This July, Washington Post writer Marc Kaufman championed a two-year Global Warming study by the Union of Concerned Scientists in his article, “Study: Inaction on Warming Will Be Disruptive, Costly.” The study, which the author obviously supports, makes sweeping pronouncements about the global Armageddon to come. According to the study, global warming will bring regular and disastrous flooding to the Northeast coast, causing unprecedented damage to roads, housing, and other structures. Also, the Midwest will be afflicted with perennial droughts and American agricultural industries will collapse due to the climate changes.
In case anyone didn’t catch the transparent scare tactics in the summary, vocabulary such as “overwhelmingly,” “swelter,” “dramatically,” “disastrous,” and “more severe” permeate the article in an open attempt to induce readers to reduce their carbon emissions.
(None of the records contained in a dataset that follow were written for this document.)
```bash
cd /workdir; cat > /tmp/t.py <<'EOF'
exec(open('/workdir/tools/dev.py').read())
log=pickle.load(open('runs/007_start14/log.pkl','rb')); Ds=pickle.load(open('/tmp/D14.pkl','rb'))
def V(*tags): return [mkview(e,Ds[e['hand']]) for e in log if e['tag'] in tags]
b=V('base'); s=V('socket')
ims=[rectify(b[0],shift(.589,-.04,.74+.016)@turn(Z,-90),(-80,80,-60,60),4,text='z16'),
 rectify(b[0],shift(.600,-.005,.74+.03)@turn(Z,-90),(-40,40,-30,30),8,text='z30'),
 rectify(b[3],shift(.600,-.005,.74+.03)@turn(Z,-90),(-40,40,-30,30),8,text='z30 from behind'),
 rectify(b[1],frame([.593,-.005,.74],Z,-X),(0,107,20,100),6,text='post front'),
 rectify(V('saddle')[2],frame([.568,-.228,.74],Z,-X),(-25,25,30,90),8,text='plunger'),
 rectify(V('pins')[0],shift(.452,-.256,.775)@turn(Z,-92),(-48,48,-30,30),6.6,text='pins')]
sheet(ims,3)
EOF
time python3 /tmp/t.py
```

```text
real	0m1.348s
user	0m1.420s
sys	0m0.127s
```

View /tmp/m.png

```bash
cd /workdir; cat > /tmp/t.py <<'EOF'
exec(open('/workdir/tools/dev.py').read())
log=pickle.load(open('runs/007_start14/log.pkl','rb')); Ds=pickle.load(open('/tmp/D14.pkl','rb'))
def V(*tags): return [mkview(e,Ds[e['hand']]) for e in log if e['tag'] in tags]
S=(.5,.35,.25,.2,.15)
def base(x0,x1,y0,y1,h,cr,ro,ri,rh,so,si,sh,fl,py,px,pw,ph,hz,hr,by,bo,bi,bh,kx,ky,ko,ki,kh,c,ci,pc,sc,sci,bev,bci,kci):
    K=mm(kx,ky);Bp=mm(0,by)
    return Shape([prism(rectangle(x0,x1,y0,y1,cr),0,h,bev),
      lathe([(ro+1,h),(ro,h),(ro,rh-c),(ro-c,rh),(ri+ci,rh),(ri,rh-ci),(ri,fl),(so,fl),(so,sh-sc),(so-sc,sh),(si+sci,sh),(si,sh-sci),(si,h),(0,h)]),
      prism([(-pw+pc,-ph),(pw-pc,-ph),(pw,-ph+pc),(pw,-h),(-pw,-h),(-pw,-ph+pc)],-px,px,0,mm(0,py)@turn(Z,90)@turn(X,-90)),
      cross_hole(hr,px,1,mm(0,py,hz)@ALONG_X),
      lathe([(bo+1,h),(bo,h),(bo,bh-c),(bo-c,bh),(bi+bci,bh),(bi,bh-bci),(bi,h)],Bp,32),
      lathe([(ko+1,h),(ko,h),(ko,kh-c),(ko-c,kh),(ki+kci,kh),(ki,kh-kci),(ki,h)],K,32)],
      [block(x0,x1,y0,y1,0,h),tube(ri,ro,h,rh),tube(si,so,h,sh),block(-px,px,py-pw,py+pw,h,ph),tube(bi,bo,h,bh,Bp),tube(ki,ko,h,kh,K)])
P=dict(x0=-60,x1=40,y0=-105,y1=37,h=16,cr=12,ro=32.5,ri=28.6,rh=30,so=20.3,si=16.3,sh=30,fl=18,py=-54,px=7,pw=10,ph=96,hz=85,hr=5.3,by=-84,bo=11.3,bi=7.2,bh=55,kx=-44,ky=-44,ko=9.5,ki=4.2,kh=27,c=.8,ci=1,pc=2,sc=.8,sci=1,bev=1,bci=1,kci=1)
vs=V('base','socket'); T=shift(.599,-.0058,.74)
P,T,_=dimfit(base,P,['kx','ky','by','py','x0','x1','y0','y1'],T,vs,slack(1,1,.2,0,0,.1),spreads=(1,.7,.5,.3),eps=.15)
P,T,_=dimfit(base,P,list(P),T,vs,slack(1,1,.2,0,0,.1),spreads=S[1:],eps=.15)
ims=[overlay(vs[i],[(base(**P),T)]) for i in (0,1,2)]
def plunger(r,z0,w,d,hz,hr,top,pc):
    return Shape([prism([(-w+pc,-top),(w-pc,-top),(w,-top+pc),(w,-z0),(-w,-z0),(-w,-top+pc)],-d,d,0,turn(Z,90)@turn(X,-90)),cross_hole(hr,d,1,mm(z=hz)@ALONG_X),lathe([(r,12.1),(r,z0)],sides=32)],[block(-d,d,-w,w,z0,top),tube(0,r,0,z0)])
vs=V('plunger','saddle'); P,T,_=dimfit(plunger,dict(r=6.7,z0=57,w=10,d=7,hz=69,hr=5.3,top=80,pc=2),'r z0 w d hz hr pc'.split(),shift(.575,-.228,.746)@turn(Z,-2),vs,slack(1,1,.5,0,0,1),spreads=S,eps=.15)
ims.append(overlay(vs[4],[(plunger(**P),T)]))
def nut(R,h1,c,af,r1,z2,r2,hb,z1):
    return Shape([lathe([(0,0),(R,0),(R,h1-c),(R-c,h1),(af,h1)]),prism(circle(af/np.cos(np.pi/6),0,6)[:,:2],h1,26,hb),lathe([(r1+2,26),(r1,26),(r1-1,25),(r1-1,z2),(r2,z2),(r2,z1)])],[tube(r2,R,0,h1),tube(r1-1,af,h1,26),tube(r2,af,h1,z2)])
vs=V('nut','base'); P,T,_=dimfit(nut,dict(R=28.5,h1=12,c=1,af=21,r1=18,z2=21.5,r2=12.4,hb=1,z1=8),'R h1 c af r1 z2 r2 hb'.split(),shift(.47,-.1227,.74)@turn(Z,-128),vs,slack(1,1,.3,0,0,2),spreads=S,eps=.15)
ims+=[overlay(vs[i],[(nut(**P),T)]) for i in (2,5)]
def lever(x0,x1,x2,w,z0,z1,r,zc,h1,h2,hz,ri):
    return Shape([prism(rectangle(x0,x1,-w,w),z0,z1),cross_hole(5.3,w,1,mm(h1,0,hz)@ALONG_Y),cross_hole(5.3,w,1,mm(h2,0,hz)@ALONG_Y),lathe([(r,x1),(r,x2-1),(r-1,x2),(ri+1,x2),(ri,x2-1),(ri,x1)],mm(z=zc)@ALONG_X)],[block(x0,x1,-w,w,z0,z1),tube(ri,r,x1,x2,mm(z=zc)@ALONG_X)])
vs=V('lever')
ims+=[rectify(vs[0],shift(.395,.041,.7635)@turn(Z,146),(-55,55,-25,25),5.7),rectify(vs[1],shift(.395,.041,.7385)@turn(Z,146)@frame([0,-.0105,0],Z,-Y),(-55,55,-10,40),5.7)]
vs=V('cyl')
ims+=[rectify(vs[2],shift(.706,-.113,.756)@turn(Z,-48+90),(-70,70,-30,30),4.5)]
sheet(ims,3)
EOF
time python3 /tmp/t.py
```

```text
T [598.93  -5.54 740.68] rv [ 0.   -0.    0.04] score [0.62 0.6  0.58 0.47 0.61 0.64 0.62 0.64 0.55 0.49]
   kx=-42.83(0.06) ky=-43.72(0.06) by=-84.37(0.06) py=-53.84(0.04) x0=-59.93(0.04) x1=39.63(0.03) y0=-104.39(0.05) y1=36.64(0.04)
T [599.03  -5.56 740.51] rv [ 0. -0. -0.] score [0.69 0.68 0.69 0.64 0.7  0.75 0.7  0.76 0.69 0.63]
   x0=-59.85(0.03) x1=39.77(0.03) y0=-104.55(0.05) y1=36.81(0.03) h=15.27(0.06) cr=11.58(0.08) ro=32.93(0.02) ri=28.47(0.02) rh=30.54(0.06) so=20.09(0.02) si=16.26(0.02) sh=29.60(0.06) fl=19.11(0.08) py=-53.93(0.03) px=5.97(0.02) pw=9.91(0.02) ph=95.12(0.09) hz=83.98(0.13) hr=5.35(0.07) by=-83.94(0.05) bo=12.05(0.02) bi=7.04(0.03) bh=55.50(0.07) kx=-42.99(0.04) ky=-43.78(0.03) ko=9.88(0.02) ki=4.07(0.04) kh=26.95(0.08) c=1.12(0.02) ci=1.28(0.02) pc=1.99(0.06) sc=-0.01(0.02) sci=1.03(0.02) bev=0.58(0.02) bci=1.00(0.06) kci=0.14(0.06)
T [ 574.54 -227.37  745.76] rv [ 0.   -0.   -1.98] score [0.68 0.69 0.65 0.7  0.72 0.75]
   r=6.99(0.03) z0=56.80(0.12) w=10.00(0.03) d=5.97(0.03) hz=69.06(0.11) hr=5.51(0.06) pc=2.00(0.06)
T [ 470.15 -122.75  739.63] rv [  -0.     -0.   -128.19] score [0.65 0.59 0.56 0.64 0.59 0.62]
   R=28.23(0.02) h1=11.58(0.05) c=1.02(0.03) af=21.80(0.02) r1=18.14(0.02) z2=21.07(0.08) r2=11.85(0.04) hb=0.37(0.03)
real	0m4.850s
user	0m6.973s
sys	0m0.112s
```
The study itself is hardly impartial, and attempts to spoon-feed a liberal policy agenda to the public by prescribing “a low-emission alternative—featuring much improved fuel efficiencies and a transition to alternative and renewable energy resources.” This policy would “leave the Northeast with a climate similar to today’s.” Yet not a page earlier, the author paraphrases the study’s main writer, Peter Frumhoff, as asserting that “even under the best-case emission-lowering scenario, global warming will bring unprecedented damage to the coastline.” Are we doomed or not?
Kaufman’s complicity with the UCS couldn’t be any clearer; the author conspicuously notes that “[A low emission alternative] will not be easy, since it would require industrialized nations to reduce their carbon dioxide emissions to 80 percent below levels in 2000” (emphasis added). Kaufman does not even grant readers the option of a theoretical response to the UCS public policy solution. Learning to change “will not be easy,” but it must be done. The author’s deliberate omission of contradictory information and lack of labeling is so complete that the article appears purposefully deceitful. This goal: to enhance the credibility of an otherwise dubious study, and to promote belief in a scientific consensus on global warming.
Kaufman accomplishes this end by mislabeling, omitting contradictory information, and quoting only sympathetic sources:
Kaufman coyly identifies the Union of Concerned Scientists as a “public interest group” whose scientific background gives them an authoritative perspective on the global warming debate. He fails to mention, however, that the UCS is a left-wing lobbying nonprofit created during the Vietnam years as an offshoot of the antiwar movement. UCS systematically issues briefs to legislators in support of their liberal agenda: no nuclear weapons or U.S. missile defense systems, the elimination of genetically-modified foods, and increased global warming awareness.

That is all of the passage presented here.